Keila diz não ter tantos problemas em hospitais onde já atua há mais tempo, mas quando chega um funcionário novo ou precisa estar em outro serviço, a história se repete.
“Lembro de um caso de uma estudante de medicina que, ao entrar no centro cirúrgico, se dirigiu ao instrumentador pedindo autorização para entrar na cesariana, o instrumentador disse: “quem define é a dra. Keila e ela está aí sentada ali (só tinha eu sentada), a mesma não foi falar comigo. Aguardou a anestesista entrar e perguntou novamente se poderia entrar, a anestesista disse o mesmo e foi só aí que a estudante veio falar comigo”, relembra.
“Às vezes estou descansando no estar médico, os estudantes vão se apresentar ou passar os casos ou chamar para alguma urgência, estou lá, olham pra mim e questionam: “cadê o médico?!””, pontua.
Episódios de racismo são frequentes
Os episódios de racismo acontecem com frequência também por parte dos pacientes. “Você passa entre eles para entrar no consultório e ouve os cochichos: “acho que ela médica”, aí outro diz, “não, acho que não”.
Ela relembrou uma vez que estava atendendo a paciente e a mesma se virar para a enfermeira que era loira e branca, e perguntar: “doutora, vou ficar internada, qual o meu caso?” e a enfermeira dizer que “a médica que está te atendendo vai dizer”.

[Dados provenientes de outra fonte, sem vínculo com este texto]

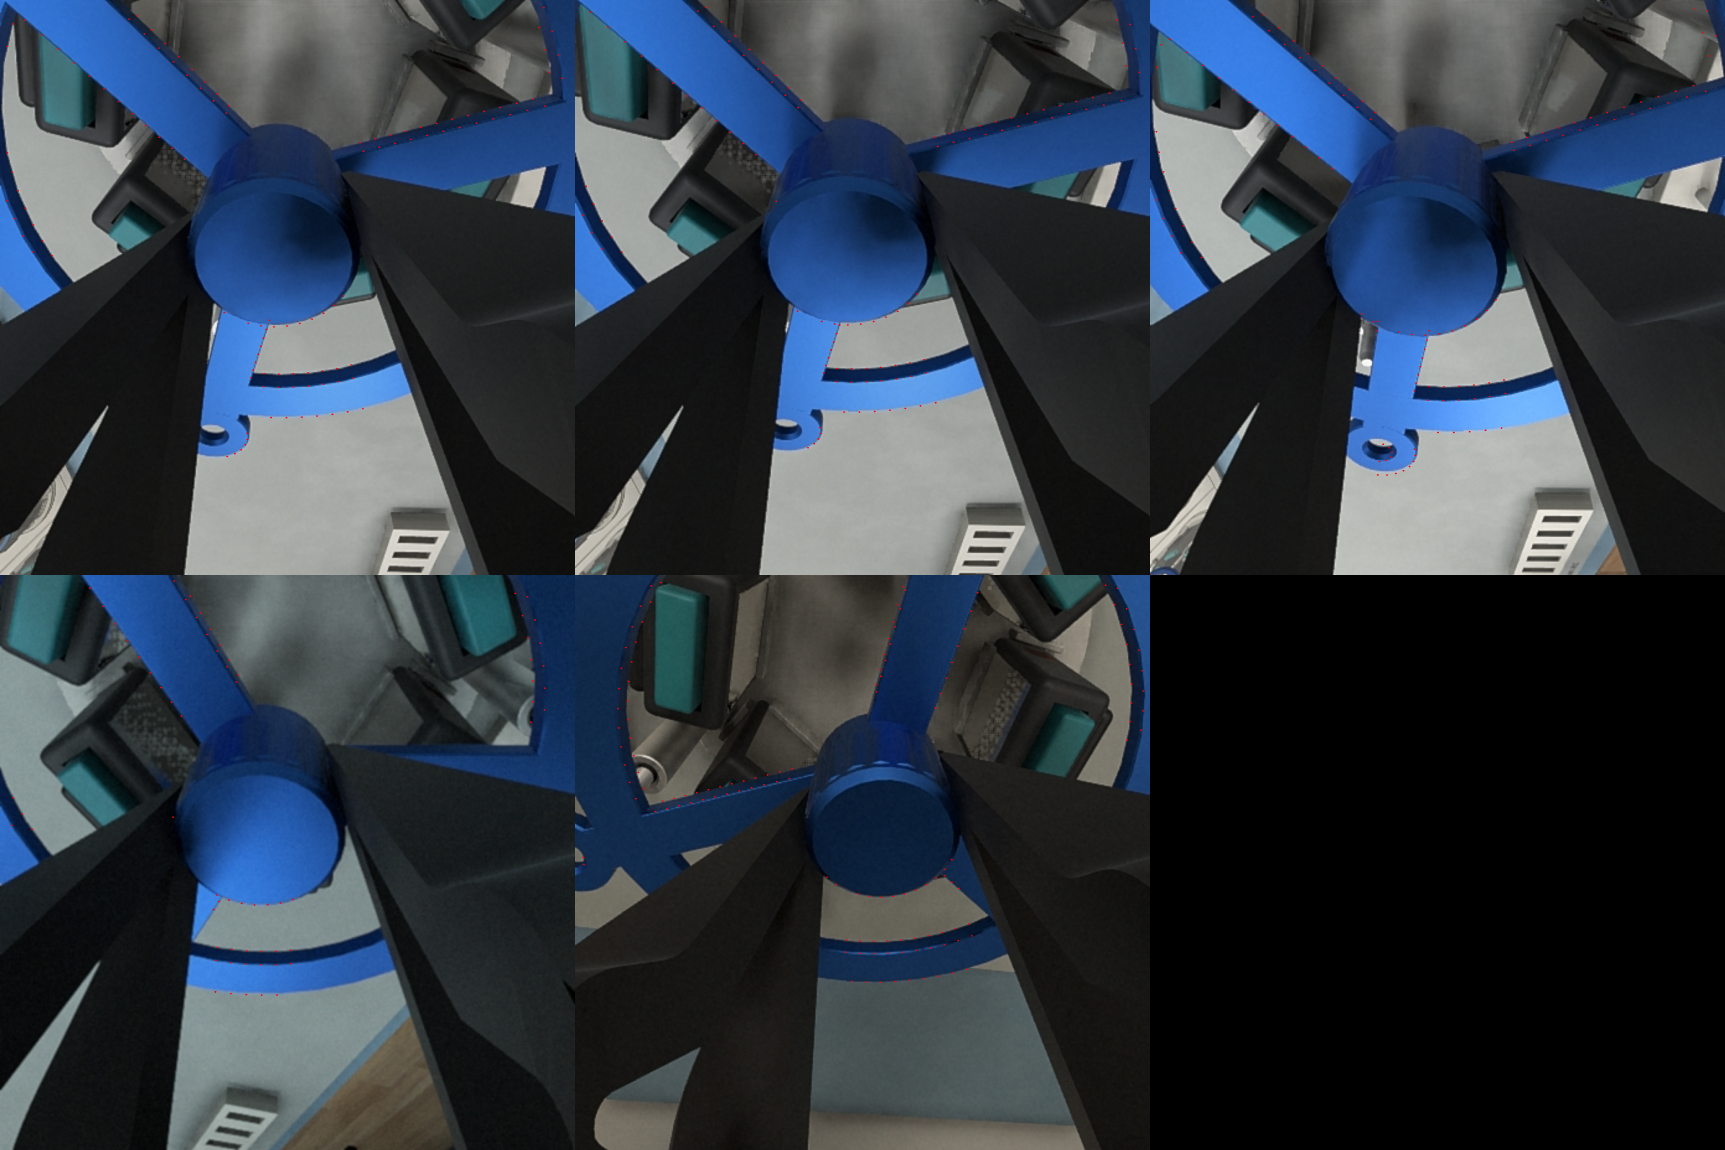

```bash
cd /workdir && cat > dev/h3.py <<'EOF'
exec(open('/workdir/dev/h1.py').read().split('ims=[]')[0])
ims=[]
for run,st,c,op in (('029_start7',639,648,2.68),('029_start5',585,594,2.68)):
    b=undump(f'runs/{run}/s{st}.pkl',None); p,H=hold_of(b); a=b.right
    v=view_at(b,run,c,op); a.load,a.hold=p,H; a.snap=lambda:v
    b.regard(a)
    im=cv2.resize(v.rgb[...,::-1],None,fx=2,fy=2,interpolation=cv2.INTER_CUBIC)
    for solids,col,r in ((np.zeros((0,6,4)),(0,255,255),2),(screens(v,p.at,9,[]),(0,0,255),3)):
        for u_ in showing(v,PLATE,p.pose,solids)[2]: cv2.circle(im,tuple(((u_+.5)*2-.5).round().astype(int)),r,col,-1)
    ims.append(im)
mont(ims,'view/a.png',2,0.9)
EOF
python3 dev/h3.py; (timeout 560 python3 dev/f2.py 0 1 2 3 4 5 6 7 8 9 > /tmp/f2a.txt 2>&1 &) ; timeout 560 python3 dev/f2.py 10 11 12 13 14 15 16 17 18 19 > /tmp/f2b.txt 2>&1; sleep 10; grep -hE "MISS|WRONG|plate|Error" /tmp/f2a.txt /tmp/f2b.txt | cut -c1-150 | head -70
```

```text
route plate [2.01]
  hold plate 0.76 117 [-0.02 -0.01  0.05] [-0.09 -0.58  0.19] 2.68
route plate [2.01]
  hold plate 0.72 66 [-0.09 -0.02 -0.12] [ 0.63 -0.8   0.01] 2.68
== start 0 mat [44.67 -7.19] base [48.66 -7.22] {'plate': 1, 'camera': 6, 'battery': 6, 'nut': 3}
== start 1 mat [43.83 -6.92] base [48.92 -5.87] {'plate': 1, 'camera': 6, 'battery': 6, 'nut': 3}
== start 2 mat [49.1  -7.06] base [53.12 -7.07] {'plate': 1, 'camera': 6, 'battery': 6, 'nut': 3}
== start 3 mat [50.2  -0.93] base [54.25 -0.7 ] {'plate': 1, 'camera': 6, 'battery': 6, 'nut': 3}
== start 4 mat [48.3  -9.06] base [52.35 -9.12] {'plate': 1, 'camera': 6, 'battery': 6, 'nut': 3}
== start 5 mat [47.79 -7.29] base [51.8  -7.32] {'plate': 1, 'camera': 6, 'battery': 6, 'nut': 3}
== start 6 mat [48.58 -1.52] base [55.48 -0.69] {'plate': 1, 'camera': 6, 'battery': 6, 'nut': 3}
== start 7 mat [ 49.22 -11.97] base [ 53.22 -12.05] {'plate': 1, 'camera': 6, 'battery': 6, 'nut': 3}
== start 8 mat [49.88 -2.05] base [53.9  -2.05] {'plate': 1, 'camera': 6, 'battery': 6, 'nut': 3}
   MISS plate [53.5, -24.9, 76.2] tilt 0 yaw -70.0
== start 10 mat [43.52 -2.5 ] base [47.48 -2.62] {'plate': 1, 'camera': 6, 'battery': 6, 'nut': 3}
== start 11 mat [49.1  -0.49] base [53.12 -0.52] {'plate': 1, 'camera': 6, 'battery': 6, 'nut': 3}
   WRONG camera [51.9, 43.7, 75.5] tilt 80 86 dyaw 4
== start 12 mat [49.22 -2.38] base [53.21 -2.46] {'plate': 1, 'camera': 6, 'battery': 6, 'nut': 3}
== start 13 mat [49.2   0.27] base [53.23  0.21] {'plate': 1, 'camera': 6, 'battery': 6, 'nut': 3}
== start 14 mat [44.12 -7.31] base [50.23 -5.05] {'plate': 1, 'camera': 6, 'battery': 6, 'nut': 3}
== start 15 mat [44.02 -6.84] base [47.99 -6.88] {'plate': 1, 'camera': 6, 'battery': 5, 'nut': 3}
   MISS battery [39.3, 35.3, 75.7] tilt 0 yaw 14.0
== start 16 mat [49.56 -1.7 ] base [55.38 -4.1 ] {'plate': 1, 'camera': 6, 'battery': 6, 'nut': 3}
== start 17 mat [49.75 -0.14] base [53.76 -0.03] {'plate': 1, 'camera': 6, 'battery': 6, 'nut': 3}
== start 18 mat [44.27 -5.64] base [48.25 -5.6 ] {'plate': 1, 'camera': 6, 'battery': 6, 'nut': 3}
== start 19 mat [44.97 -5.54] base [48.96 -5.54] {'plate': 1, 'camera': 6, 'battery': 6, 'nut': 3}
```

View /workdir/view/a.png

“Em algumas situações já respondi de maneira grosseira, em outras me calo e respiro fundo porque se eu for responder todas as vezes não faço nada dentro do hospital. A sociedade ainda não está preparada ou finge não estar. Às vezes pego uber saindo do plantão e ele pergunta “você é enfermeira desse hospital, ne?”, quando digo que sou médica, ele olha e diz: “e é? pensei que fosse enfermeira”, e as desculpas são as mais diversas: “você é muito nova, ou pensei que era outra pessoa””, afirma.
Recentemente, dra. Keila fez o desabafo em uma postagem que repercutiu bastante nas redes sociais, relatando que uma paciente prontamente a reconheceu como médica e o quanto isso a emocionou.

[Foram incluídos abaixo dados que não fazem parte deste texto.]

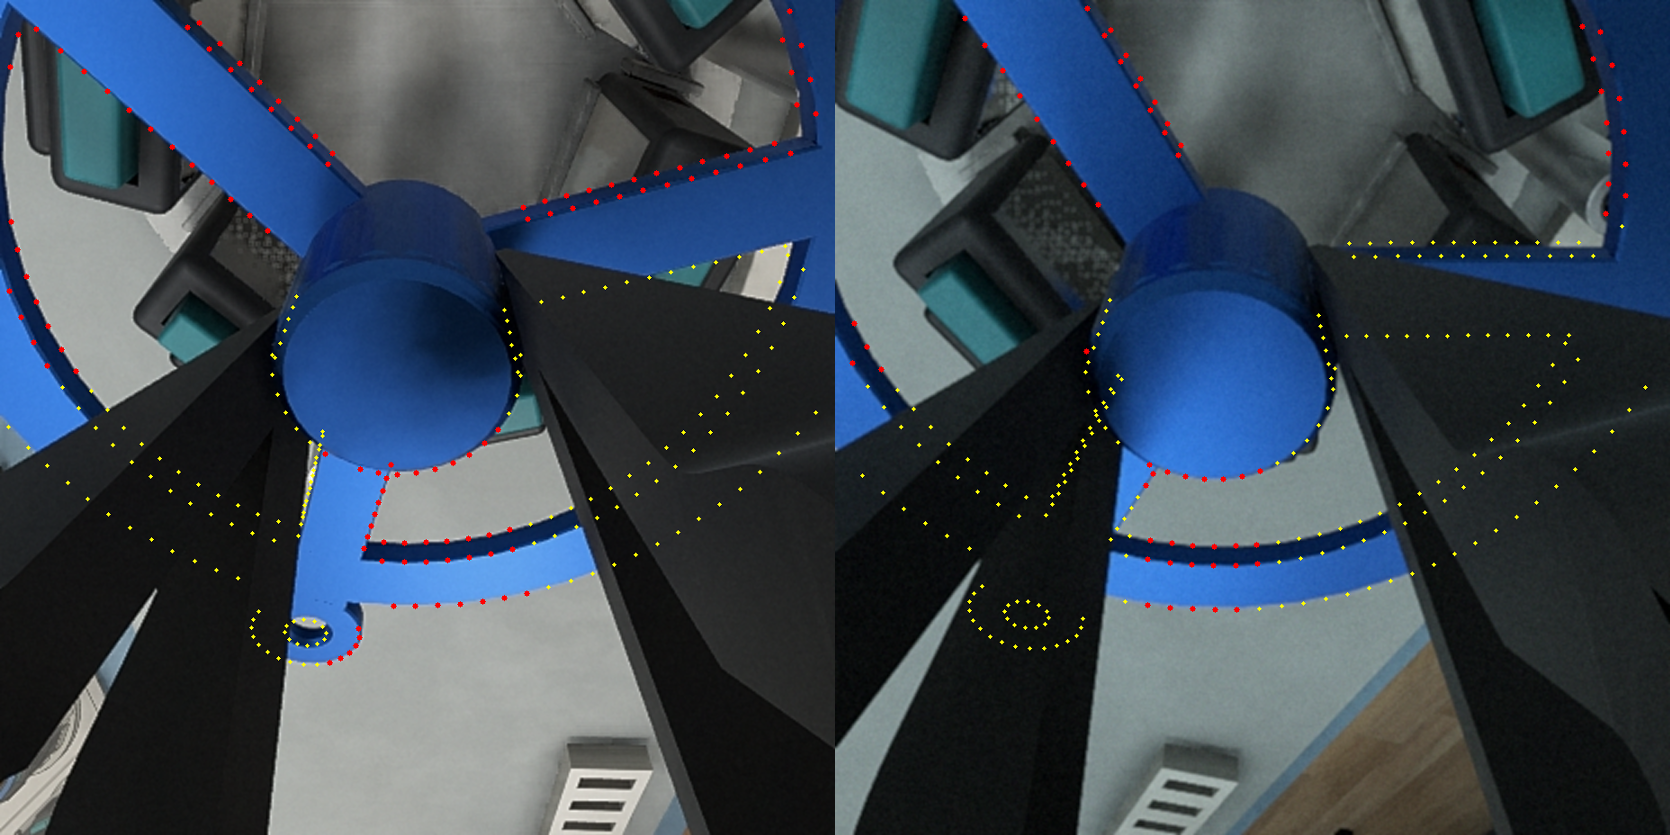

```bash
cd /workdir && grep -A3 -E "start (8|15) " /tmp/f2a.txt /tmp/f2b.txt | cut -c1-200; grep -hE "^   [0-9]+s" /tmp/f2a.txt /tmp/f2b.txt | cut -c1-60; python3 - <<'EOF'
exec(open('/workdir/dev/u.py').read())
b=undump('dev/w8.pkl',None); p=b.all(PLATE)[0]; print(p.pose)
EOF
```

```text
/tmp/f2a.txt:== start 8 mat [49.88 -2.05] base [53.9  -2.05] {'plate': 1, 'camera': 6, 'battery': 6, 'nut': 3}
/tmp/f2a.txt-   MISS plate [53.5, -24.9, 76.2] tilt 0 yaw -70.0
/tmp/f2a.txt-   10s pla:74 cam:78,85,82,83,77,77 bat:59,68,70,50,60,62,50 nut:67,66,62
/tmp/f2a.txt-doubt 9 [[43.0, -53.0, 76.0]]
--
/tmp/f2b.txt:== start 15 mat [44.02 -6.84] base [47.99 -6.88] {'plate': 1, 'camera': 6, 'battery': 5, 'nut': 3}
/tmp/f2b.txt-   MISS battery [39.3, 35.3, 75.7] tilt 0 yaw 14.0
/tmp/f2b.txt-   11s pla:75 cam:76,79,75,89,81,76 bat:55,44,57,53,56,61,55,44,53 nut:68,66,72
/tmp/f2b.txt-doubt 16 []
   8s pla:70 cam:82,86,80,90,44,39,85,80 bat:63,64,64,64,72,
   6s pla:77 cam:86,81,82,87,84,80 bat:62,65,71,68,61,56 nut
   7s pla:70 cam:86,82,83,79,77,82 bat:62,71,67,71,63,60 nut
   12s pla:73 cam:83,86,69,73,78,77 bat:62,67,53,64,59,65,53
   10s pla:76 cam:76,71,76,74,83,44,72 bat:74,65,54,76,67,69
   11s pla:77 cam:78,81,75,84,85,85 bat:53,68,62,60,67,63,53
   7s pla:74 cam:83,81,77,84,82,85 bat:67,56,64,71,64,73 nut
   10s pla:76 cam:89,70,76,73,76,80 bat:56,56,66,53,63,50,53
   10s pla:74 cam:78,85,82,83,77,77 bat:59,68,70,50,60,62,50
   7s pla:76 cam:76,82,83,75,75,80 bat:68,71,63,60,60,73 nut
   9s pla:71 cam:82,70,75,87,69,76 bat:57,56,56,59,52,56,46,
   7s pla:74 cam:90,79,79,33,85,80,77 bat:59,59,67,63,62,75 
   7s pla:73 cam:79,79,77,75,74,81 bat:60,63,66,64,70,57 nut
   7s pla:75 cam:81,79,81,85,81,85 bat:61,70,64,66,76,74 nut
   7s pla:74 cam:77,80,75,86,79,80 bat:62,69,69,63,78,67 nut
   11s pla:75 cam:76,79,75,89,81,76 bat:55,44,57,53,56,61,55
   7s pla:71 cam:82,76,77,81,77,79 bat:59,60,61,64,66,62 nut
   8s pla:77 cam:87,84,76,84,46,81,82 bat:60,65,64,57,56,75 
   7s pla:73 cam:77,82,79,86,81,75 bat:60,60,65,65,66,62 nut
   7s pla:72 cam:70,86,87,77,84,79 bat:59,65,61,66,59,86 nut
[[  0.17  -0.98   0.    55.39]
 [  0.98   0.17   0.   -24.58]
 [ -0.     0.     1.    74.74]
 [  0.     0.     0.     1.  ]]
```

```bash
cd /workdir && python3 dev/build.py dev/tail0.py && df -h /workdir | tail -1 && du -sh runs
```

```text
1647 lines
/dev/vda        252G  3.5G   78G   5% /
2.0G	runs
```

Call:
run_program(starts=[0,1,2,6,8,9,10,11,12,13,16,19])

“Essa acompanhante que mostrei no post realmente mexeu comigo, tanto pelo fato de me olhar e ao primeiro contato se dirigir a mim como médica, assim como a força da filha que era a paciente – mulheres negras historicamente são tidas como “fortes”, prova disso é que a maior parte das cirurgias experimentais foram feitas em mulheres negras e sem anestesia principalmente na cirurgia ginecológica. Eu podia ter feito a sutura daquela paciente só com anestésico local, mas ela estava ali vulnerável, levei-a para o centro cirúrgico, para dar um pouco mais de conforto”, conta.
“Tive que provar para os outros”
A médica disse que muitos a enxergam como uma pessoa forte, segura e firme, mas na verdade essa foi a forma que ela encontrou de se blindar por conta de situações em que teve que se provar para os outros.
“Por ter que provar todos os dias que você merece estar nessa posição, torna-se exaustivo”, desabafa.
Keila diz que nunca confrontou ninguém apontando racismo, mas após ter sua filha passou a se sentir preocupada com o que ela precisaria passar e decidiu se expor mais e estudar sobre o assunto, “vejo as meninas pegando no cabelo dela e falando: “o cabelo é fofinho não é tão duro não”. Minha filha ainda não diferencia a cor e eu não quero que ela sinta isso na pele. Venho de um país mestiço onde não nos preocupamos com isso. Aí a gente vai levando até onde o calo aperta até quando não dá pra segurar mais”, afirma.
E não é só para a filha o esforço de tentar lutar diariamente pelo seu espaço, mesmo sem intenção, o simples fato de ser negra é médica, algo visto com preconceito por tantos, é motivo de esperança para alguns.
“Lembro do espanto de uma adolescente de 17 anos ao chegar num PSF que fui atender no interior, quando me viu e entrou na sala para ser atendida disse: “doutora, a senhora não sabe o quanto estou feliz por estar sendo atendida por uma negra igual a mim, sou estudante e quero fazer medicina, e ver a senhora aqui atendendo me estimulou a estudar mais””, encerra emocionada.